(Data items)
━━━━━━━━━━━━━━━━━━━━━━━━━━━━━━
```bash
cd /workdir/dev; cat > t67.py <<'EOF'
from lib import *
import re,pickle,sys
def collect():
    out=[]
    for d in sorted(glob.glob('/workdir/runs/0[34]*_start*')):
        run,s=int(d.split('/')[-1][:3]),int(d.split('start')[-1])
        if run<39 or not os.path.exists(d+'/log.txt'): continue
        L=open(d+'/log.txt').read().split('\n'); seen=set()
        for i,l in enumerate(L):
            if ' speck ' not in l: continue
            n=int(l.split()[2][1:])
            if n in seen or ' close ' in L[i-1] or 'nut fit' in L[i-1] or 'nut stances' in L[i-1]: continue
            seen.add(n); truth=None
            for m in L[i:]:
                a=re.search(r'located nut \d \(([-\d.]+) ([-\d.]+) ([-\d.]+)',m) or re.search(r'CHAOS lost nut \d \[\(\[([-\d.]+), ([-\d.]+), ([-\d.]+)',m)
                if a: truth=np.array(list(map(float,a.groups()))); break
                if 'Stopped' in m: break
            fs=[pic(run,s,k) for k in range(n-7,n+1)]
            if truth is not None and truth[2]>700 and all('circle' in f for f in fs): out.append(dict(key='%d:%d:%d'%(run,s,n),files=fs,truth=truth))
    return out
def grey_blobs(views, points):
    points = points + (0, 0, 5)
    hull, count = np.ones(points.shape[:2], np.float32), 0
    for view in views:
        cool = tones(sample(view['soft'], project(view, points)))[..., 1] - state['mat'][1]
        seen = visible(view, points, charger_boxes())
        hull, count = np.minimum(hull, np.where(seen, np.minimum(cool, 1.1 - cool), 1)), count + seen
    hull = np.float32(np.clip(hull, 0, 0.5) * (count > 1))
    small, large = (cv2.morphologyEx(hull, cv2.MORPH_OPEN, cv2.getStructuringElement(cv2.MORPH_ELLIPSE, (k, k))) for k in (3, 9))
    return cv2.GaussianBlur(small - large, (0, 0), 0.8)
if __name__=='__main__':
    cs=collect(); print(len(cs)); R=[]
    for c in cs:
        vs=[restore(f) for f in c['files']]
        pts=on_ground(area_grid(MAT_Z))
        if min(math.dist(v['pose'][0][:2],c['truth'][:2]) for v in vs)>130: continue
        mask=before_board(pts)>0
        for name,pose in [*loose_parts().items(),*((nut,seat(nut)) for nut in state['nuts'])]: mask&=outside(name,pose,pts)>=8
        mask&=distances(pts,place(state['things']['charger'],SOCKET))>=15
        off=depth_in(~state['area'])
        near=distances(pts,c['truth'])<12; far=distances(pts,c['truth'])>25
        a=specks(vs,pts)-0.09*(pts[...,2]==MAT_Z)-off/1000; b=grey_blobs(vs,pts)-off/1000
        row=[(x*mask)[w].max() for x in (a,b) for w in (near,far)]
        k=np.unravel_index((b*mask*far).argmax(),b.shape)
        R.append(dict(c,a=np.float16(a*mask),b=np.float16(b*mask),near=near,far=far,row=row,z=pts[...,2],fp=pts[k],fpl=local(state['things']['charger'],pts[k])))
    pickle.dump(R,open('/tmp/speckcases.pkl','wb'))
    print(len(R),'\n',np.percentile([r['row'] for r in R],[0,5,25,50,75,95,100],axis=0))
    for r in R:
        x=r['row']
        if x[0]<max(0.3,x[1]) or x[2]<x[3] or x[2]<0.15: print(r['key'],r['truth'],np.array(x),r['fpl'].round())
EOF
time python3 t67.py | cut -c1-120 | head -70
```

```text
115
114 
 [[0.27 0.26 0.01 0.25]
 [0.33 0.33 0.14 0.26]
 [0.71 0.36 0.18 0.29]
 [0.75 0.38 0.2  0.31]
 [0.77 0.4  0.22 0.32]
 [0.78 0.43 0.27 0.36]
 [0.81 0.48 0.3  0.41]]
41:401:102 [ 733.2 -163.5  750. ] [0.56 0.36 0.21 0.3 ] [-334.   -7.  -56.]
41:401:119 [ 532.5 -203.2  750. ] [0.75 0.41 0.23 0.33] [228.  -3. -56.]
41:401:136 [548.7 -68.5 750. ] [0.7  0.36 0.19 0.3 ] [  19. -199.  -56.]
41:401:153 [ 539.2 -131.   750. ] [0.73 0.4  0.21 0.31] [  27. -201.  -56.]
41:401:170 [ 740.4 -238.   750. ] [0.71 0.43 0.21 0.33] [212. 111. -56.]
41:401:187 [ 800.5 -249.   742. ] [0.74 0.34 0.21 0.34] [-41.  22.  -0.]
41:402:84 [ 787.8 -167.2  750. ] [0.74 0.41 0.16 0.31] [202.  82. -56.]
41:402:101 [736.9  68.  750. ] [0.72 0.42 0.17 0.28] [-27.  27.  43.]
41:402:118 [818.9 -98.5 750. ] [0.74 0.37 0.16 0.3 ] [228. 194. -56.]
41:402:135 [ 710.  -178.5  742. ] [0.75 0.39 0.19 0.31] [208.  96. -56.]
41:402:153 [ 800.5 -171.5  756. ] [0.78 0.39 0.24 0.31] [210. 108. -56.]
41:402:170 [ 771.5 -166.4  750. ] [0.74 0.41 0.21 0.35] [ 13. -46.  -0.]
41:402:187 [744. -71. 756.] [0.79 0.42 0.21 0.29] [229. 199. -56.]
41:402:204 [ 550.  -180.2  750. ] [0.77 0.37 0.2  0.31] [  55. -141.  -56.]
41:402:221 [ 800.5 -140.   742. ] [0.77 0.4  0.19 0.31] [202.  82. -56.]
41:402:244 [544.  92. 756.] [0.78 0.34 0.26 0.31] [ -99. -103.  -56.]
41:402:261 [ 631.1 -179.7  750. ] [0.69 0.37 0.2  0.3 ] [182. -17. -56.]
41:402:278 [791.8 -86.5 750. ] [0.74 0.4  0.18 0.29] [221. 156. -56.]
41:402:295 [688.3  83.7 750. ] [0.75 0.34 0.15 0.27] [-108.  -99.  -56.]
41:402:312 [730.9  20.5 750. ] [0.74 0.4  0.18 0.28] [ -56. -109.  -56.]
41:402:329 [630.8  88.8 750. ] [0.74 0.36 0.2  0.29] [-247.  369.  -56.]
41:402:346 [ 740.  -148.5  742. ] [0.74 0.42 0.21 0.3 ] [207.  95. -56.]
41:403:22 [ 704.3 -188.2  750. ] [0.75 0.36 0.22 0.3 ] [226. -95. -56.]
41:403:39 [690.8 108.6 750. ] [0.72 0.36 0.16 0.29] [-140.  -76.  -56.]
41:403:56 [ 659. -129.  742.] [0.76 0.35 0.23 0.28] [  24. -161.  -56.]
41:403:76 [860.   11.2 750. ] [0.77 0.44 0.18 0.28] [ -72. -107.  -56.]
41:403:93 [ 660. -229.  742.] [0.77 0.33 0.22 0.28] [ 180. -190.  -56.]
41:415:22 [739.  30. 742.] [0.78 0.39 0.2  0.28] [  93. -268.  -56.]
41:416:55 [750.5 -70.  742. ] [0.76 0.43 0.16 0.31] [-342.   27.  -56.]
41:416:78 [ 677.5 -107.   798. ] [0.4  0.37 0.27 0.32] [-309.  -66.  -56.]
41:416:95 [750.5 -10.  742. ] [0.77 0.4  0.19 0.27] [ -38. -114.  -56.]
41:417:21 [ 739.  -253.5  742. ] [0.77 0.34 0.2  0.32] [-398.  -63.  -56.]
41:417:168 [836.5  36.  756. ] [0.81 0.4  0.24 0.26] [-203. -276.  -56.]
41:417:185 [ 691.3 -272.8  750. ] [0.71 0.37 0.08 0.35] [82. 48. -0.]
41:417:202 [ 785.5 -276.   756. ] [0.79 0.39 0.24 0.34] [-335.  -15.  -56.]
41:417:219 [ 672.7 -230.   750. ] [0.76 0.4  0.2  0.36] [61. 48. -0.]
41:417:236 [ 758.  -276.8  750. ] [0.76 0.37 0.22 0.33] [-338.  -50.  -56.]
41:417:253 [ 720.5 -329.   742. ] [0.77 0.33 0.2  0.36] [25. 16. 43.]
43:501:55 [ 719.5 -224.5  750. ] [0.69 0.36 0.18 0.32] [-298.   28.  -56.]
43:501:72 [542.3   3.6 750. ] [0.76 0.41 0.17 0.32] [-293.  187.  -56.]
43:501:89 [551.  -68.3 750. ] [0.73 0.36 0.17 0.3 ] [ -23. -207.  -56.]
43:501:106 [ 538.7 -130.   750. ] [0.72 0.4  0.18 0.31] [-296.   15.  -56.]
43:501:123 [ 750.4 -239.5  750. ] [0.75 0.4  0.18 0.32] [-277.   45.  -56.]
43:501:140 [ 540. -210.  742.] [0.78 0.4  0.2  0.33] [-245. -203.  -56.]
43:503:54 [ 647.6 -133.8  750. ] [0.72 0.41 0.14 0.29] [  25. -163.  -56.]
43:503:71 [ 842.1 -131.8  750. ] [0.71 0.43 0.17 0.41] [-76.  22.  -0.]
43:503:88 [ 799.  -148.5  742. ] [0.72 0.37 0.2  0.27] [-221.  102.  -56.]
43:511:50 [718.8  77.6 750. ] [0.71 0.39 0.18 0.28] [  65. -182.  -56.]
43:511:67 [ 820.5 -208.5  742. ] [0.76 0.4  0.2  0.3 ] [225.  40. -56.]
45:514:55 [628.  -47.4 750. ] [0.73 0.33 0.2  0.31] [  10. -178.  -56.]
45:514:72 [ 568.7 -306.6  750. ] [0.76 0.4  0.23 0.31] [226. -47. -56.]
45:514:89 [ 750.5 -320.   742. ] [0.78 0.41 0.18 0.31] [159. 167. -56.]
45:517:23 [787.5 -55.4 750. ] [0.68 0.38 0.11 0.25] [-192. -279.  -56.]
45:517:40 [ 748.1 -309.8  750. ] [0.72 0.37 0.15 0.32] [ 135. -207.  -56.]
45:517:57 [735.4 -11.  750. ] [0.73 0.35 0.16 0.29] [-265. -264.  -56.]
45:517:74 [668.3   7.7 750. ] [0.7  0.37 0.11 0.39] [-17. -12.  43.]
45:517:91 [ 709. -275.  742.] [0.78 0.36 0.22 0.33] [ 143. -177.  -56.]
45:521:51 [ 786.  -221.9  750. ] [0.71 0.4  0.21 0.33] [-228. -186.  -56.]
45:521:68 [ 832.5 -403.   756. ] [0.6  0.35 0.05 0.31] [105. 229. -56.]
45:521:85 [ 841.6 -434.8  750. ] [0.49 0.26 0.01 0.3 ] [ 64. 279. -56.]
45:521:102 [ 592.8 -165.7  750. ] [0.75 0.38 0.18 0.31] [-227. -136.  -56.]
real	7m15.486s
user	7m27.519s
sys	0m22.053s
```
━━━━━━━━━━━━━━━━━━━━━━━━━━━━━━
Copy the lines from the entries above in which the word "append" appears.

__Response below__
            if truth is not None and truth[2]>700 and all('circle' in f for f in fs): out.append(dict(key='%d:%d:%d'%(run,s,n),files=fs,truth=truth))
        R.append(dict(c,a=np.float16(a*mask),b=np.float16(b*mask),near=near,far=far,row=row,z=pts[...,2],fp=pts[k],fpl=local(state['things']['charger'],pts[k])))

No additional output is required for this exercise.